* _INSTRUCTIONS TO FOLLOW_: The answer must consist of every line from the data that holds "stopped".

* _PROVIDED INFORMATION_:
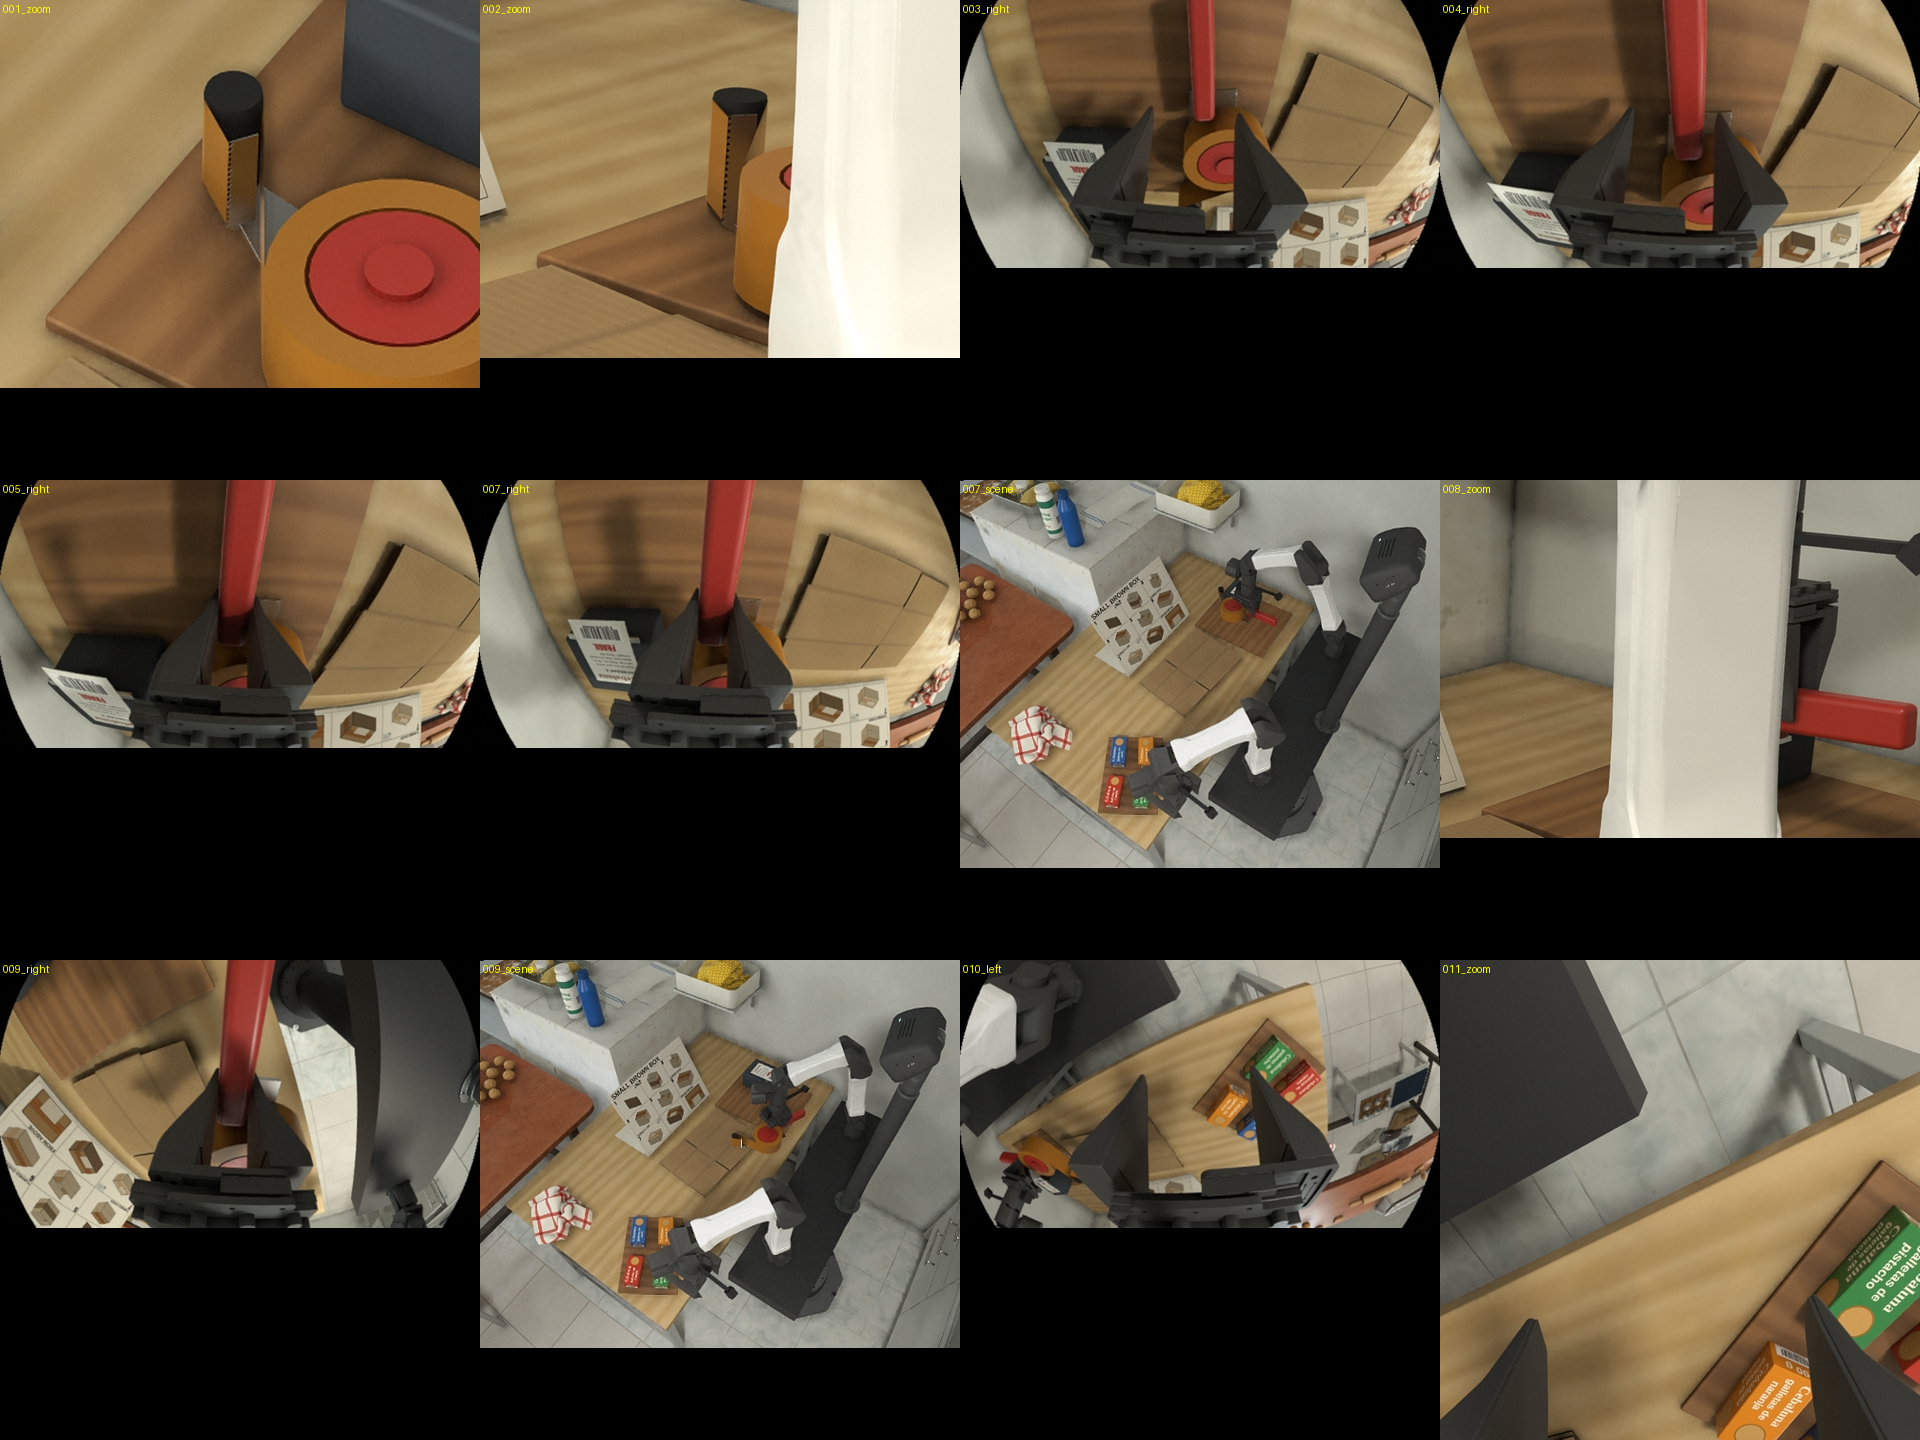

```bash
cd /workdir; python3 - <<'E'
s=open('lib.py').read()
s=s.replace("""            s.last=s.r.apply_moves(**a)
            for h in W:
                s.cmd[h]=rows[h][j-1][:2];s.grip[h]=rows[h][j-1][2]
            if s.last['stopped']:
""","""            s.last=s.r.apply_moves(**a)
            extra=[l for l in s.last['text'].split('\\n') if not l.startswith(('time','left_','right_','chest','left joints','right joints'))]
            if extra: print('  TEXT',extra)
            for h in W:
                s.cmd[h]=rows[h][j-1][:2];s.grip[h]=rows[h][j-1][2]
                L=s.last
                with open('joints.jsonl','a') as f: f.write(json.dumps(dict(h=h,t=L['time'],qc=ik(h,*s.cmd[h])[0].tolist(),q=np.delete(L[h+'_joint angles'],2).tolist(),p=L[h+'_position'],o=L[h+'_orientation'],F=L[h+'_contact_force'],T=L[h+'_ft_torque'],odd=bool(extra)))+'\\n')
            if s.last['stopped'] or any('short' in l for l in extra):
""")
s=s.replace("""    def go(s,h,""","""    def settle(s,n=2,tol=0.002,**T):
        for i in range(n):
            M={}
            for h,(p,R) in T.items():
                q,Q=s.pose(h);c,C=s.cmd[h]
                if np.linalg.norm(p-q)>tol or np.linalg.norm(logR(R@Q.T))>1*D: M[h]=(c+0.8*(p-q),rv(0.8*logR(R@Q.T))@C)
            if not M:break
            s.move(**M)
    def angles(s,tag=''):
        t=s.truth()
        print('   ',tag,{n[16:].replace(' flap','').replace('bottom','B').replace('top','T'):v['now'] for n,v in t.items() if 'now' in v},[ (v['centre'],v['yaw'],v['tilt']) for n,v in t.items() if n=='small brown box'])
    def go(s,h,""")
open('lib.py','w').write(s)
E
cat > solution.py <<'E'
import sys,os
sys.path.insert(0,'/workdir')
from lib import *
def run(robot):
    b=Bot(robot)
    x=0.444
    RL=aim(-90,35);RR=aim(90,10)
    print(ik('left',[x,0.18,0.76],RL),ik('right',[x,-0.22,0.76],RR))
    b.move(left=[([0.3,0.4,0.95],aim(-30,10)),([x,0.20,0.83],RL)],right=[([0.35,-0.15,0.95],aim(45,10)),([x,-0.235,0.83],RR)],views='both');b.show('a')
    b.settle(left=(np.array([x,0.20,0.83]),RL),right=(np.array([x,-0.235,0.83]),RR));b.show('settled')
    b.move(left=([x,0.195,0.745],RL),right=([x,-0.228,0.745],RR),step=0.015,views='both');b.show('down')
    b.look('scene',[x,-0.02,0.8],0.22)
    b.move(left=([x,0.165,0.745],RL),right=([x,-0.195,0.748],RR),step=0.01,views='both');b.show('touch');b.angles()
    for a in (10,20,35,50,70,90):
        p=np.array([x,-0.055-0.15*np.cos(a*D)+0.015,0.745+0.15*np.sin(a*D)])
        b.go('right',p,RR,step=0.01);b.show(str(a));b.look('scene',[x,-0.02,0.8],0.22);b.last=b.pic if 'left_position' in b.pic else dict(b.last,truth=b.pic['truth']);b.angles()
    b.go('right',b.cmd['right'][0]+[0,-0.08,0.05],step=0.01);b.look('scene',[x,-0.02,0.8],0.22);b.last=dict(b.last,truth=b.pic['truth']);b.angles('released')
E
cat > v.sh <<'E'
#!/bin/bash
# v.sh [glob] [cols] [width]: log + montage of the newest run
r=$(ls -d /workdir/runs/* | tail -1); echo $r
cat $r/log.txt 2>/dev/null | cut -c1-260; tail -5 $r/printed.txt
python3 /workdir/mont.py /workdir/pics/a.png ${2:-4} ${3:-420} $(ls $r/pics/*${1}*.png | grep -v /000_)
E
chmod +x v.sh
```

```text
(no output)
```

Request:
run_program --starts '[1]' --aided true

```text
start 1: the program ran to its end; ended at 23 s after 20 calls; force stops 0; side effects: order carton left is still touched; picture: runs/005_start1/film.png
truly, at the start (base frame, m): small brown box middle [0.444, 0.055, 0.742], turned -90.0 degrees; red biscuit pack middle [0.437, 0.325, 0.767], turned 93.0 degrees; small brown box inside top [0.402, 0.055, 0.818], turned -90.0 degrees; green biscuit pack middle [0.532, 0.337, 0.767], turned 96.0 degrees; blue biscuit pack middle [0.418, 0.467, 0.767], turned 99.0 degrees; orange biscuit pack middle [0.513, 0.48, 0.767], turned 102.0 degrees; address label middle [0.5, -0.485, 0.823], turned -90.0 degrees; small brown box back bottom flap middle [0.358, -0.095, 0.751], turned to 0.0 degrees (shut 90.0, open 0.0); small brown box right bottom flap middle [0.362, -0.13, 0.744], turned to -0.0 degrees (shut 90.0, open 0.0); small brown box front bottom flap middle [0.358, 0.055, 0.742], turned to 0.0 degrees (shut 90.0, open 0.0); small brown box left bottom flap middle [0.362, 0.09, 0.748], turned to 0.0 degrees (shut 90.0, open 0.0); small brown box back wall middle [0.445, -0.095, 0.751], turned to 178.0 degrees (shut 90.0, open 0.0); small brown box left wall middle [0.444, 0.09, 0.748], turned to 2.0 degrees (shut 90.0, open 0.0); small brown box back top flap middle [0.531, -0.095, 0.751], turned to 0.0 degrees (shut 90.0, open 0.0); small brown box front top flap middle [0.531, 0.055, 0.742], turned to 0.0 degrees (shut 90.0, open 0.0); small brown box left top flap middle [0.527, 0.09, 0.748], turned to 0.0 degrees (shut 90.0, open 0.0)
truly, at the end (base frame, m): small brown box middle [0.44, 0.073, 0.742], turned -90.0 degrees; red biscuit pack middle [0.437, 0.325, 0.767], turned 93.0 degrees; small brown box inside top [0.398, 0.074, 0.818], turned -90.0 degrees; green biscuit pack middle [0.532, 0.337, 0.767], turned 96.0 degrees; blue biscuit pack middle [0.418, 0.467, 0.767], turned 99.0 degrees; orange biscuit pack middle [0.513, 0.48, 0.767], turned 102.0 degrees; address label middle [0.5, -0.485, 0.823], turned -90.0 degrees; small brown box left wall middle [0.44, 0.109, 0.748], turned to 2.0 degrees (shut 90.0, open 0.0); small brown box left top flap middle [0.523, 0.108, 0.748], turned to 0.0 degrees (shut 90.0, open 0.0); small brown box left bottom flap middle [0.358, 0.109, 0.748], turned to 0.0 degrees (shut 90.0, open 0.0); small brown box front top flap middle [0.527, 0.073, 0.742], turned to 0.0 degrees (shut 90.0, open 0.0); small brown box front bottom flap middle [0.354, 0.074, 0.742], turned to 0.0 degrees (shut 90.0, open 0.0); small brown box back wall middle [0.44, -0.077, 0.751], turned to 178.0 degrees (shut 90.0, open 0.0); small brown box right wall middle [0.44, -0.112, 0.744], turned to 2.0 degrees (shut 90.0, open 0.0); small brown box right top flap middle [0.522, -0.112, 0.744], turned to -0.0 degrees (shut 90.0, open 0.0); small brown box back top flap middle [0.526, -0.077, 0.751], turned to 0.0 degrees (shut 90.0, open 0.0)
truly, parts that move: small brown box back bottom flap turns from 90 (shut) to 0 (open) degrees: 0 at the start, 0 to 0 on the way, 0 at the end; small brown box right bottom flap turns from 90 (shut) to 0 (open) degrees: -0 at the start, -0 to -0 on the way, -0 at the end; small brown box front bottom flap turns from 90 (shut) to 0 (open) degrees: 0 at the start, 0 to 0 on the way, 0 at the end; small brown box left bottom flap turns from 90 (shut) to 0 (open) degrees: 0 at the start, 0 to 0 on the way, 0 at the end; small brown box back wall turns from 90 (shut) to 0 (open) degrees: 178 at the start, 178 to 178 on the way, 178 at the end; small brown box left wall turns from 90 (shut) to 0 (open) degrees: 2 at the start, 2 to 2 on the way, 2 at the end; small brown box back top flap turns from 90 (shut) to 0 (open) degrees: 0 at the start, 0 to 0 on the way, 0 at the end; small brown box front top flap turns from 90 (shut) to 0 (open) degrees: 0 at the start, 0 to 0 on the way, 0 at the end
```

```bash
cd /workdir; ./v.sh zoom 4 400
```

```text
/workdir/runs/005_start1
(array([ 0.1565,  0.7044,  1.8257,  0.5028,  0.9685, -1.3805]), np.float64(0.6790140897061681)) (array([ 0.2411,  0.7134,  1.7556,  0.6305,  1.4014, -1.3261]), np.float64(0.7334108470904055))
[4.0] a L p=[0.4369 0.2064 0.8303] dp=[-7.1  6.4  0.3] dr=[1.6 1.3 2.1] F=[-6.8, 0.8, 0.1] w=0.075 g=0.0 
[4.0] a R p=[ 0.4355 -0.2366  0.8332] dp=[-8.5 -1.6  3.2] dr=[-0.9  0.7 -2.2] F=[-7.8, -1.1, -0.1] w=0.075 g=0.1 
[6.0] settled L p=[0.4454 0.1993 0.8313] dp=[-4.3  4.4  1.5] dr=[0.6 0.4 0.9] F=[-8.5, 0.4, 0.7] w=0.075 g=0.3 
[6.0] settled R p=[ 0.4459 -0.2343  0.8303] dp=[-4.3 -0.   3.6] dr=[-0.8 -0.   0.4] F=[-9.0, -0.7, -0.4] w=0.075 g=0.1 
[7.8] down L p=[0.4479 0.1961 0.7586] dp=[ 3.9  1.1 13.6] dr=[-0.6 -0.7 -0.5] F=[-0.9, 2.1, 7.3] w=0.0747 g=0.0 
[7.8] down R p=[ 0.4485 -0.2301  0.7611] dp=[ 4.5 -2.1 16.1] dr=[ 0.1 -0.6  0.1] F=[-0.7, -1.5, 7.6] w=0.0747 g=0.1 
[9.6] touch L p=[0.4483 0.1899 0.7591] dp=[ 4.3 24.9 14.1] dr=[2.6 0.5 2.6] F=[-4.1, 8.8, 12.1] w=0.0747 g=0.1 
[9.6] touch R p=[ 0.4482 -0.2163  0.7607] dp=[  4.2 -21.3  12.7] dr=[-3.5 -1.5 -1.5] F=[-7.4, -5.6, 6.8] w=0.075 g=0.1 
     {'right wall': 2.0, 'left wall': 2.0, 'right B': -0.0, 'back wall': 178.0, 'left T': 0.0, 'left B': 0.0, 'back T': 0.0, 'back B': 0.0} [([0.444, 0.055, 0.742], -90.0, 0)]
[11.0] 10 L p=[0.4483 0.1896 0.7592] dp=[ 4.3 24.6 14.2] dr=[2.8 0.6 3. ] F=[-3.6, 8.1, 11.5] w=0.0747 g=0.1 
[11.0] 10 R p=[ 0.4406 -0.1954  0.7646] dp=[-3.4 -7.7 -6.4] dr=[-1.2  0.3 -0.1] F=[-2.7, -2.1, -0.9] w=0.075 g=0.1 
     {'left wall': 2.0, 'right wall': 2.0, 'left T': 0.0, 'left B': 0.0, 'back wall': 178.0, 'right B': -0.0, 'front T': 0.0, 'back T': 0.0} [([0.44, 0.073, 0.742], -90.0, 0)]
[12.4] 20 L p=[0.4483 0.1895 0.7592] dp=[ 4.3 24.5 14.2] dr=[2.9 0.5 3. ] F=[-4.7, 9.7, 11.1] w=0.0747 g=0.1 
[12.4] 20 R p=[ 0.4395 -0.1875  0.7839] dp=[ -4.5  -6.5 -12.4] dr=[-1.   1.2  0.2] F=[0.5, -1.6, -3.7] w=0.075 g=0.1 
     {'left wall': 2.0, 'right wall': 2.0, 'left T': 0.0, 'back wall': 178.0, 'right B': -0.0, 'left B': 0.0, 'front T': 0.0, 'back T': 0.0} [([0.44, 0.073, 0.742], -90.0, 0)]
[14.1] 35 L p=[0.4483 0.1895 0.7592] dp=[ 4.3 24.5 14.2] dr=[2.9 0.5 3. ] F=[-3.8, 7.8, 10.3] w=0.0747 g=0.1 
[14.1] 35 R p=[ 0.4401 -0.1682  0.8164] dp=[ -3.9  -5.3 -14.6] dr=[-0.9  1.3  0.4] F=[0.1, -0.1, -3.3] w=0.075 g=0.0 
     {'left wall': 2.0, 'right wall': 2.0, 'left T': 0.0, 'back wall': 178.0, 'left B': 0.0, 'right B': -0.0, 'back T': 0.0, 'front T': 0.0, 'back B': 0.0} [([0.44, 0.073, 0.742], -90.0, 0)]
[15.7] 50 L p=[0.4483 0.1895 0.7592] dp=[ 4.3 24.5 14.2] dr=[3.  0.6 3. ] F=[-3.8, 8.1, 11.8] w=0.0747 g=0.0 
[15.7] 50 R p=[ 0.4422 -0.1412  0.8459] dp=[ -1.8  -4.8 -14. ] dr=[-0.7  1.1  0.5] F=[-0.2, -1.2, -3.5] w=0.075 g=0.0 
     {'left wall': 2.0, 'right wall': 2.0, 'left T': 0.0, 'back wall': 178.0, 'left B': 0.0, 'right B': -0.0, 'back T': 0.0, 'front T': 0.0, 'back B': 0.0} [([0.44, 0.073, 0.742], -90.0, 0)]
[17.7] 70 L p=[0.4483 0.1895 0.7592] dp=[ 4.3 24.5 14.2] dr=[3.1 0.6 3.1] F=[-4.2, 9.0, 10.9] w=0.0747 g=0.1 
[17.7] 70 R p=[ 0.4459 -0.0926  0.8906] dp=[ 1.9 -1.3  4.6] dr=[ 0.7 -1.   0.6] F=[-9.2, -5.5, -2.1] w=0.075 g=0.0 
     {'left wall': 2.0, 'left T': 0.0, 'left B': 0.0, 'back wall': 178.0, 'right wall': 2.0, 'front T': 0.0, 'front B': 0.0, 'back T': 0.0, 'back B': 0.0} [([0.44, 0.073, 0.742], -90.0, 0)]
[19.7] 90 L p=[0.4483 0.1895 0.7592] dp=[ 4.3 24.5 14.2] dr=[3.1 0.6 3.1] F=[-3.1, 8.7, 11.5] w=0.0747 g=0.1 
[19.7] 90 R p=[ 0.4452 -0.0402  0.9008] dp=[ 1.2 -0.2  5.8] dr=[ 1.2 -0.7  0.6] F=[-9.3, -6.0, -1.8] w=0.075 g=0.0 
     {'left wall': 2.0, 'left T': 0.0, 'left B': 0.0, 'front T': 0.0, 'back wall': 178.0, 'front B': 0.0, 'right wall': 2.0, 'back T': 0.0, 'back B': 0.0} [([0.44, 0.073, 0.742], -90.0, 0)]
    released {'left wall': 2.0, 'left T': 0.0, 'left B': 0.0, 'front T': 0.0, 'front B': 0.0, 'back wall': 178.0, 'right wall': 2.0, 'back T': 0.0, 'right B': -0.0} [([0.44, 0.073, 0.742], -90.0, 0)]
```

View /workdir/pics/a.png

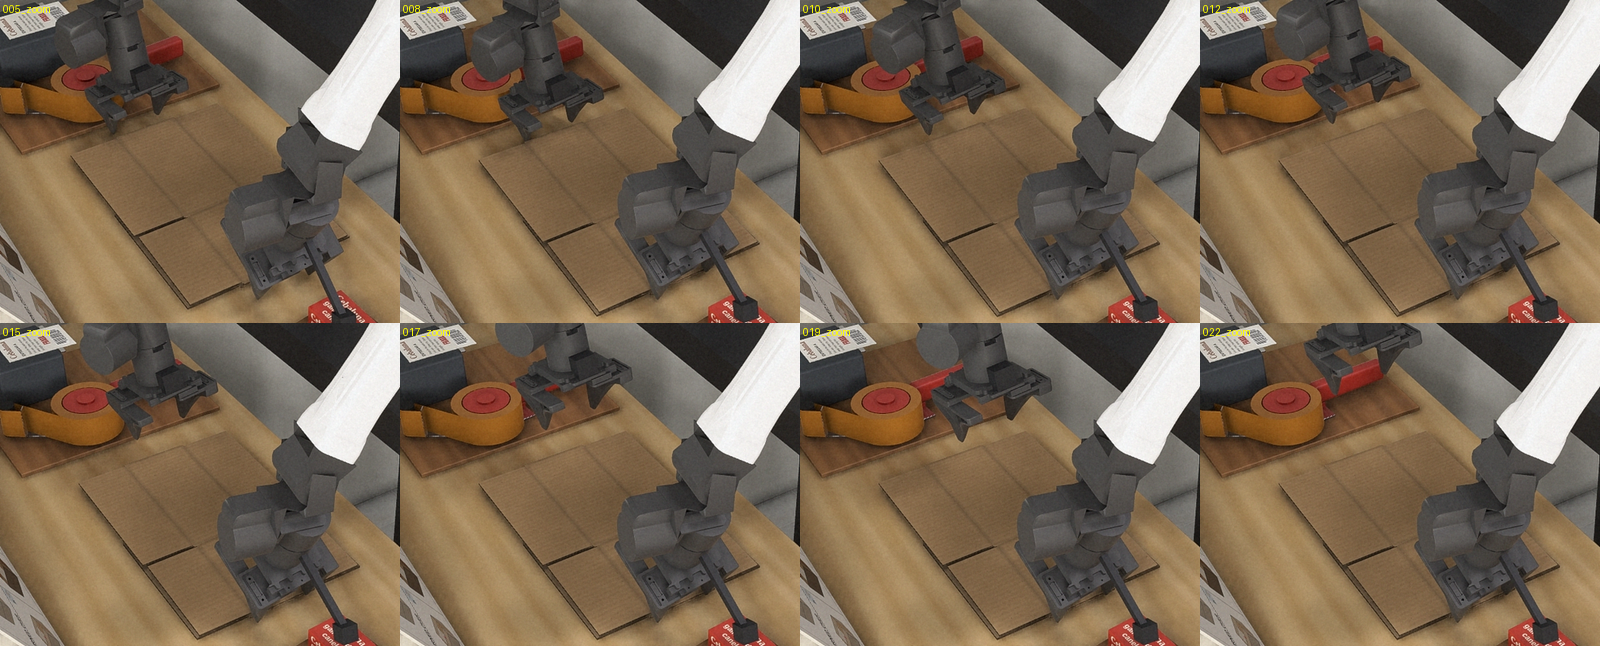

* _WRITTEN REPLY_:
            if s.last['stopped']:
            if s.last['stopped'] or any('short' in l for l in extra):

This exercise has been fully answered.